Thousands of Indian companies have years of missed ROC filings sitting unaddressed. Not because promoters intended to ignore the law, but because operations move faster than paperwork. Penalties accumulate quietly, directors start worrying about disqualification, and at some point the cost of catching up feels unrealistic. The Companies Compliance Facilitation Scheme 2026 (CCFS-2026), introduced by the Ministry of Corporate Affairs (MCA), offers a practical exit from this situation — a limited window to clear the backlog at a fraction of the normal penalty cost.

What is the Companies Compliance Facilitation Scheme 2026?

CCFS-2026 is a temporary compliance amnesty window introduced by MCA under the Companies Act, 2013. It allows defaulting companies to file overdue statutory documents with the Registrar of Companies (ROC) by paying the standard statutory filing fee along with only 10% of the additional fees otherwise applicable for delayed submissions.

MCA has introduced similar schemes before — CLSS (Companies Fresh Start Scheme) and CODS (Condonation of Delay Scheme) addressed earlier compliance backlogs. CCFS-2026 goes further. It not only allows companies to regularise pending filings but also accommodates options like dormancy and voluntary strike-off within the same framework.

For companies that have been inactive for years but never formally wound down, this is particularly significant.

CCFS-2026 Applicability — Who Can Use the Scheme?
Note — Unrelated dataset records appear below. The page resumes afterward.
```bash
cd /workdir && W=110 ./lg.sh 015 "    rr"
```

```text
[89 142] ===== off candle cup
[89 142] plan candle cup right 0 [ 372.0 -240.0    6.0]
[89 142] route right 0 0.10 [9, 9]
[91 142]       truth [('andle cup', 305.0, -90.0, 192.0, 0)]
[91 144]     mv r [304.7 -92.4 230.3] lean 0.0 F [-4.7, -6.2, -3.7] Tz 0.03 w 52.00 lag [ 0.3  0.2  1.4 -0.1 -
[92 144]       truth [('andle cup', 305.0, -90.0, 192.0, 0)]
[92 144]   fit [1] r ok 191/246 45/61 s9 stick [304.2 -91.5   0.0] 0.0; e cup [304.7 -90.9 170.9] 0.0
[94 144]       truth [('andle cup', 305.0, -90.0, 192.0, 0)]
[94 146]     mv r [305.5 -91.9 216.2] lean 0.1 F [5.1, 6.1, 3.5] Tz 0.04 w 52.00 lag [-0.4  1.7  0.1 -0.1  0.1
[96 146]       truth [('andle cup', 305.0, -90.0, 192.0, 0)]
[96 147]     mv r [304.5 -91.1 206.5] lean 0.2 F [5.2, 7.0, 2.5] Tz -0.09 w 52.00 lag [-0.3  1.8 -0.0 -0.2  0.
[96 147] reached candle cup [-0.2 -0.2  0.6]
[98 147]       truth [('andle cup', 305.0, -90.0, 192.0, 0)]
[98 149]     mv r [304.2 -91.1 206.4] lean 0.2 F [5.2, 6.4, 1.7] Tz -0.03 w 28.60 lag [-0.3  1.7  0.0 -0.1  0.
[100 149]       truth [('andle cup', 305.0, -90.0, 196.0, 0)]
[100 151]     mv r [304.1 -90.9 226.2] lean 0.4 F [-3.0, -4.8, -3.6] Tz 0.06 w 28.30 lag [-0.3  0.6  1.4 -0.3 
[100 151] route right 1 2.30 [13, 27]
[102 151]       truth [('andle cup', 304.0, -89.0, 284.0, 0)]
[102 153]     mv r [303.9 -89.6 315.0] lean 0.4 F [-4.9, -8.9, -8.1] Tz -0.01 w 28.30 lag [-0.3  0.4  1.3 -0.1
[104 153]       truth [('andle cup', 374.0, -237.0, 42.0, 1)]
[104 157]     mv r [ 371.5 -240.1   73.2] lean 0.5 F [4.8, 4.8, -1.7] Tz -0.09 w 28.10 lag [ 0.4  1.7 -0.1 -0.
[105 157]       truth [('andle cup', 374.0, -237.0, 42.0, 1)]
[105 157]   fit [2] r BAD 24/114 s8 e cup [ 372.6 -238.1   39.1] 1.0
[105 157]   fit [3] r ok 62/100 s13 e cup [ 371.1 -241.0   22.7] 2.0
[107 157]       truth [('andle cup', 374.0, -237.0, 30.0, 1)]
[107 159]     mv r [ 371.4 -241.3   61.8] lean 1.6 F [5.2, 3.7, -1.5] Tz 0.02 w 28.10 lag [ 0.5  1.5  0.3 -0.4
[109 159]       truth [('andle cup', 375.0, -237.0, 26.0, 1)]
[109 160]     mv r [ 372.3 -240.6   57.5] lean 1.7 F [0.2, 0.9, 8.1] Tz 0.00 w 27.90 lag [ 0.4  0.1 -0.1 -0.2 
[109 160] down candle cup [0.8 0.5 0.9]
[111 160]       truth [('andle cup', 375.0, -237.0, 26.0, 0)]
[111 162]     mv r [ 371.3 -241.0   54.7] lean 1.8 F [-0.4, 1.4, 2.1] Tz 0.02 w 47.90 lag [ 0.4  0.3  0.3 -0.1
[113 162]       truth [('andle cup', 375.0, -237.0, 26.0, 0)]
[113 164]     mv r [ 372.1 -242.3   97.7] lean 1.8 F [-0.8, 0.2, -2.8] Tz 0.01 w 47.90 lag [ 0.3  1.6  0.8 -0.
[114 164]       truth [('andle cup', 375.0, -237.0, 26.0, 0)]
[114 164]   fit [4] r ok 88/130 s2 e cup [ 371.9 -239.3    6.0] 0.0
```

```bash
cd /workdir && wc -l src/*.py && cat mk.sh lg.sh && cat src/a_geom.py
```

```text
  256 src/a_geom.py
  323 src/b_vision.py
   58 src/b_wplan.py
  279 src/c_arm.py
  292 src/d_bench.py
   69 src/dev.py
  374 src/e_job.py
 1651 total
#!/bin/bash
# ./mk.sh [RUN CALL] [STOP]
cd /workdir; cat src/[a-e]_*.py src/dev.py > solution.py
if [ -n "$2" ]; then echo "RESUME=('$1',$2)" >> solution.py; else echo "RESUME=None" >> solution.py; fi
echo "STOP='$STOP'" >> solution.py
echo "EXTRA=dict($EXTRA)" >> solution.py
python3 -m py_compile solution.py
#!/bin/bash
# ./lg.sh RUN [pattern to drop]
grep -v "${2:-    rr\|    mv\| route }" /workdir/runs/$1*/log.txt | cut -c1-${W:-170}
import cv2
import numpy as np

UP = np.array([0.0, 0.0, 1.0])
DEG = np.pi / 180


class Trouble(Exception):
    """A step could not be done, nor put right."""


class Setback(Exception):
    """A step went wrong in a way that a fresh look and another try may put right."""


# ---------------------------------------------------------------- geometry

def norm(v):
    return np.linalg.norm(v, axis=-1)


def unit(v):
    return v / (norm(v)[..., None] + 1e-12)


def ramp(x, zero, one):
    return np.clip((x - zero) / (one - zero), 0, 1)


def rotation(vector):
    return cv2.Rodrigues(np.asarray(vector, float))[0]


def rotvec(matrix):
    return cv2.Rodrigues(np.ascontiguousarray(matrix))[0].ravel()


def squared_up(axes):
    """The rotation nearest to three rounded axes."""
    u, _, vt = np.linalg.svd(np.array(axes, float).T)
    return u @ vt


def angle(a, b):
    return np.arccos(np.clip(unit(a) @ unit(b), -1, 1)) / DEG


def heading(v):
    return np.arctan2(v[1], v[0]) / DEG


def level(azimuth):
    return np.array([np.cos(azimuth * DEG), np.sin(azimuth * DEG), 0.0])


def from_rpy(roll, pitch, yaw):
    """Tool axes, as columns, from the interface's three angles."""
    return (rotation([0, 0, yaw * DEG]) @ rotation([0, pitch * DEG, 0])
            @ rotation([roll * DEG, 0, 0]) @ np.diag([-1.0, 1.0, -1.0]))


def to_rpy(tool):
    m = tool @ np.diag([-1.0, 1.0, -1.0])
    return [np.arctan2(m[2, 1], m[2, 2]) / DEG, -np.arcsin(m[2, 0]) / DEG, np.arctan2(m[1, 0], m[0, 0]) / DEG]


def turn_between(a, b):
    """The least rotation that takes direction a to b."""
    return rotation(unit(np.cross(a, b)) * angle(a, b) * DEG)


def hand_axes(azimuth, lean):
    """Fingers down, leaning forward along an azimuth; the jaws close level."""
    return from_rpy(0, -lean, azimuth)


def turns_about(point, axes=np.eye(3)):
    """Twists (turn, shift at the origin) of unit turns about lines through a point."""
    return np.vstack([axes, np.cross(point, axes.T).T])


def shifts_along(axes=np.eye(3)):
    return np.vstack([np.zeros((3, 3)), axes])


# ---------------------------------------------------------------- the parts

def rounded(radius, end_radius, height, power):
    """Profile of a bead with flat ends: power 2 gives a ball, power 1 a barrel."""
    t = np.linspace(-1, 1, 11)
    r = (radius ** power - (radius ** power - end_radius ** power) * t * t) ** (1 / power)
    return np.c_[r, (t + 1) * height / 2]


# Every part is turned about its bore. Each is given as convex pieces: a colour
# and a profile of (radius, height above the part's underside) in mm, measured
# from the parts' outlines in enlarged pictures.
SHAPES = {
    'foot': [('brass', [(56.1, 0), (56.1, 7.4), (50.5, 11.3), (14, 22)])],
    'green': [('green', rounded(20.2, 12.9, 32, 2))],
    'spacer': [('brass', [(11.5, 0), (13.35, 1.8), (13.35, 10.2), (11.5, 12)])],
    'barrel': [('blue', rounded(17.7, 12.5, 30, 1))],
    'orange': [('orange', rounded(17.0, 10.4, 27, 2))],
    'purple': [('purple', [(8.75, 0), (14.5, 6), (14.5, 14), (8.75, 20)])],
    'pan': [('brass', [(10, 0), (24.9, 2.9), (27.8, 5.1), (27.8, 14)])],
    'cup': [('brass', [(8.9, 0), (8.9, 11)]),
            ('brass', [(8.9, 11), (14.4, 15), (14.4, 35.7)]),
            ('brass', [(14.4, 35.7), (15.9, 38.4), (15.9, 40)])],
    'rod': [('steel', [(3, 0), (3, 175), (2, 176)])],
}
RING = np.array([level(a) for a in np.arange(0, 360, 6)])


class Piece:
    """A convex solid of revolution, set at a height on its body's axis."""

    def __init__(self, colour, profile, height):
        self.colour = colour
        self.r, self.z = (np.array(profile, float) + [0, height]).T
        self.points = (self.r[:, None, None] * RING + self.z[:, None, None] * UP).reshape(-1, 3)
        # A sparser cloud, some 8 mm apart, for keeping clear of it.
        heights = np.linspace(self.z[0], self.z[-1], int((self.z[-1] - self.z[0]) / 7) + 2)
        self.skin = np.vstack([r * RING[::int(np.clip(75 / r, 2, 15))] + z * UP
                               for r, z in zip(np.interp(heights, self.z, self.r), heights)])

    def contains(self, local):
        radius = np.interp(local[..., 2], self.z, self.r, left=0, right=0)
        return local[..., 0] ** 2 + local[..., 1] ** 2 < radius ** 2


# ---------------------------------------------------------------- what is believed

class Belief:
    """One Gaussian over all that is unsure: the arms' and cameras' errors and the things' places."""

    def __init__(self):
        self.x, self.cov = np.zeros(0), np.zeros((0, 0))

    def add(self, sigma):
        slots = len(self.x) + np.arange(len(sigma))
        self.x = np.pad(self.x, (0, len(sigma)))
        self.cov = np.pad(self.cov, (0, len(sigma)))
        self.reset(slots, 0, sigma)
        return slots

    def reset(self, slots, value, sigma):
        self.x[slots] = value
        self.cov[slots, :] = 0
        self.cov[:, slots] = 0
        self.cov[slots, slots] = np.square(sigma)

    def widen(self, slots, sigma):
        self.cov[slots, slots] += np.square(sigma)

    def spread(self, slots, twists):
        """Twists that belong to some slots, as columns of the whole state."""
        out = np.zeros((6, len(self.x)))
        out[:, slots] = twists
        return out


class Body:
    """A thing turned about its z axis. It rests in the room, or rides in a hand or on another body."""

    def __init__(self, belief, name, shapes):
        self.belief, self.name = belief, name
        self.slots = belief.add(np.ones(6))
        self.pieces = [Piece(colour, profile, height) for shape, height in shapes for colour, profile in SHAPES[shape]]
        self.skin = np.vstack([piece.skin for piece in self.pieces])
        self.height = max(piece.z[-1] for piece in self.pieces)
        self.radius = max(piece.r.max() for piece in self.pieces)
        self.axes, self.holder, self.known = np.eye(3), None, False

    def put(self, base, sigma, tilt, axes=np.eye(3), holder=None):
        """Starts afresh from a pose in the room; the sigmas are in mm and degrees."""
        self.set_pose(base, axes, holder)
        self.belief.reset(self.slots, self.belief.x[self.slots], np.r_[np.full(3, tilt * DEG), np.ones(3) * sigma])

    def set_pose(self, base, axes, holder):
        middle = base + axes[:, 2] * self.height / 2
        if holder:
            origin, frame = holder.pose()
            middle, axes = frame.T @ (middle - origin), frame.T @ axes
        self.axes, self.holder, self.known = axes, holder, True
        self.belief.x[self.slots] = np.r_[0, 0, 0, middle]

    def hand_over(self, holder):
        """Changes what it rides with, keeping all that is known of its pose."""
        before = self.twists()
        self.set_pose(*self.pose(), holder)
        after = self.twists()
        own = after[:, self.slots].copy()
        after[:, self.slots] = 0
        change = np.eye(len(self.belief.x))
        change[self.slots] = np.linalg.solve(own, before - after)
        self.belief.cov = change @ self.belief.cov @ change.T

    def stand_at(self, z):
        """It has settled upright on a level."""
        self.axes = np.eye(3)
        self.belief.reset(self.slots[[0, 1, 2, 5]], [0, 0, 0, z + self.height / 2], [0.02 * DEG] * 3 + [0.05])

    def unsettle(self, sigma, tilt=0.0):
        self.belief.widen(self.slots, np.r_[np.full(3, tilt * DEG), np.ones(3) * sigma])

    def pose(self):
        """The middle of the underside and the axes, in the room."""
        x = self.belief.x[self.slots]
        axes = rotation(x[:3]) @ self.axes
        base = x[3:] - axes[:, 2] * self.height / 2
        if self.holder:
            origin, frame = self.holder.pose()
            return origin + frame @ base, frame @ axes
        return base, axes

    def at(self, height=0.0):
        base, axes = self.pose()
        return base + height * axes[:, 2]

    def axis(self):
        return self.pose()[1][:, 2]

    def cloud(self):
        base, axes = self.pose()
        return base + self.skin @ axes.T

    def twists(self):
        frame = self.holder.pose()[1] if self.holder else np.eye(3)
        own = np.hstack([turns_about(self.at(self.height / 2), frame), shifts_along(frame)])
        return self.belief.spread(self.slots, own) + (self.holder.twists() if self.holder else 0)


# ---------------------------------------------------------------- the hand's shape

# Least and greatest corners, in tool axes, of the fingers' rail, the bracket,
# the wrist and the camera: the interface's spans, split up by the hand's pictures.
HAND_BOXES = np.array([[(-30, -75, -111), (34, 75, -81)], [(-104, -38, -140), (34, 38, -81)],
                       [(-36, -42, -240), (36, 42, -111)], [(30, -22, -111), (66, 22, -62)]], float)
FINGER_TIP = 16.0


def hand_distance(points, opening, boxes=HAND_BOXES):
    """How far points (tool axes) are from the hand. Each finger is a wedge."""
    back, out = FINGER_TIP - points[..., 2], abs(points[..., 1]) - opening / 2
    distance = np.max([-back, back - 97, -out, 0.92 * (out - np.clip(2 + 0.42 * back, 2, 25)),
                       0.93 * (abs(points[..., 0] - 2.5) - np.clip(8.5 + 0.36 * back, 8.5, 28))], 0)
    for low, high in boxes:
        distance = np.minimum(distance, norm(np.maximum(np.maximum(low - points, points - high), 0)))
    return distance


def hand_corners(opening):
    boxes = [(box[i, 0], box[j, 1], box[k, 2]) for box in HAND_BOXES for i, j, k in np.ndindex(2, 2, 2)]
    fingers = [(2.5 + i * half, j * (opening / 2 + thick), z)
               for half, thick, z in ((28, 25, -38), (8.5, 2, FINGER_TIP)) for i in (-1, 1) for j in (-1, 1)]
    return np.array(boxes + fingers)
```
The scheme is open to companies registered under the Companies Act, 2013 that have overdue ROC filings. This broadly includes companies that did not file annual returns (MGT-7 or MGT-7A) for one or more years, companies with pending financial statements (AOC-4), companies with accumulated event-based form defaults, and inactive companies that never completed dormancy or closure formalities.

Certain categories are excluded. Companies against which a final strike-off order has already been issued cannot use the scheme. The same applies to companies that had already applied for dormancy before the scheme was notified, companies that filed STK-2 (voluntary strike-off) prior to the scheme, companies dissolved through an approved scheme of amalgamation, and vanishing companies identified by MCA.

One misconception worth addressing directly: many promoters assume that very old defaults — five or six years of missed filings — automatically make them ineligible. That is rarely correct. Eligibility is based on the company’s current legal status, not the age of the default. Verifying eligibility on the MCA portal before assuming otherwise is always worth the effort.

CCFS-2026 Validity Period — When Does the Scheme Close?

The scheme is open from 15 April 2026 to 15 July 2026. This is a strict three-month window. Once it closes, the full additional fee structure under the Companies Act applies again — with no reduced rate.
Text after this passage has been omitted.